Physiotherapist, STOTT PILATES® Instructor Trainer
Founder, Bcube® Pilates & Fitness
Founder of the popular Bcube Pilates & Fitness studio in Osaka, Japan, Wataru Kamiizumi’s list of clients includes everyone from athletes and stage performers to tap dancers and orthopedic outpatients. His studio is also a Merrithew™ Licensed Training Center, and is a nexus for Merrithew training and Instruction in Japan, where Pilates is gaining popularity. But when Wataru first began his Pilates journey, no one in Japan had even heard of it. Wataru not only had to grow his own business, he also had to educate a public that had no idea what his growing business was.
Here is Wataru’s story.
In 2003 Wataru Kamiizumi was running his own physiotherapy practice in Tokyo, Japan when he realized he wanted more. Physiotherapists were a dime a dozen in the capital city, and as an “ordinary PT” in the ranks, Wataru knew he would have to find a competitive edge. He was also growing frustrated with the limitations of his knowledge. “I wanted to be able to give [my clients] advice on how to control the body, how to heal themselves,” he says. “I wanted to find an alternative way of taking care of people.”
Wataru hit the Internet. It was online that he was first introduced to STOTT PILATES®. His original plan was to take his certification courses at the Corporate Training Center in Toronto, Canada, then return to Japan for more medical training. But “STOTT PILATES changed my life entirely,” he says. When he returned to Japan, he knew he wanted to work as a STOTT PILATES Instructor.
But that was easier said than done. Once he had returned home, Wataru once again went online searching for a Pilates studio where he could employ his new knowledge. But he came up with nothing. “There were no Pilates studios,” he says. “People didn’t know what it was.”
Wataru decided to open his own space. He chose a small studio in Osaka Norin Kaikan, an iconic building in central Osaka that also housed a range of unique shops and businesses. “People were open to new things there,” he says. Plus the design of the space pleased his sense of aesthetics. “I’m obsessed with exposed brick walls,” he says. “And it had them.”

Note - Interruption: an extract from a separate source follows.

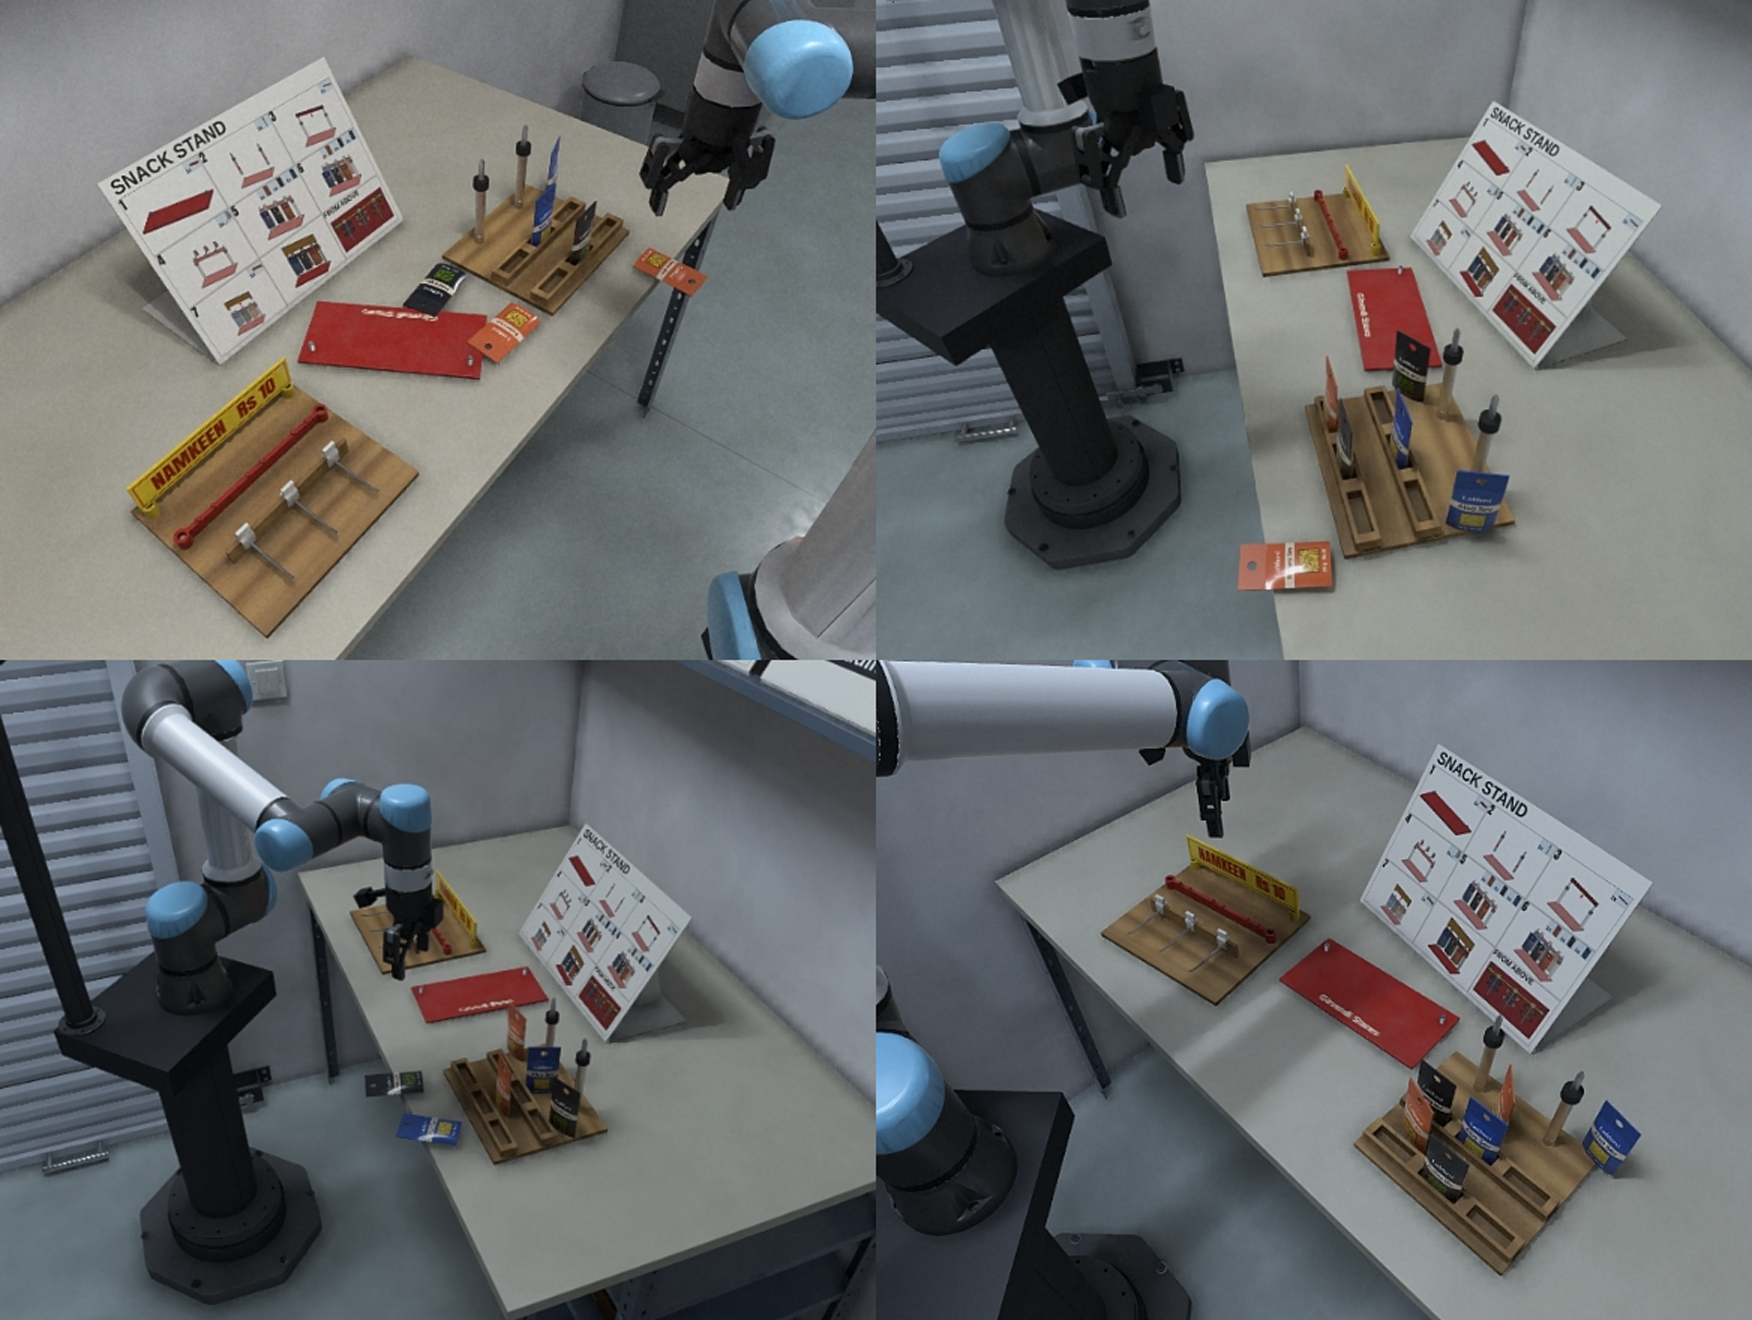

“Start small, but have a purpose and a mission. You need to know why you do what you do.”
Although he had found the perfect space, finding clients took more time. “For the first couple of months, I was waiting around in an empty studio,” he says. Wataru relied on word-of-mouth recommendations, and also the location itself. The historical status of the building meant that there was occasional articles in local media that highlighted the businesses there. “After a couple of months, we started getting media coverage because of the building,” he says. Slowly, clients started to trickle in. In about four months, he had a handful of regular clients. In a year, he had so many clients, he had to start scouting for a new location.
One of the tough lessons to learn was how to treat his passion like the business that it was. Wataru’s studio and practice was born out of a desire to help people, and initially he had a “physiotherapist’s mindset” about his business, helping people for free, without regard for the value of his time or his need to earn money. “At the end of the day, you have to make a living,” he says. “You have to work to get to the place where you want to be.”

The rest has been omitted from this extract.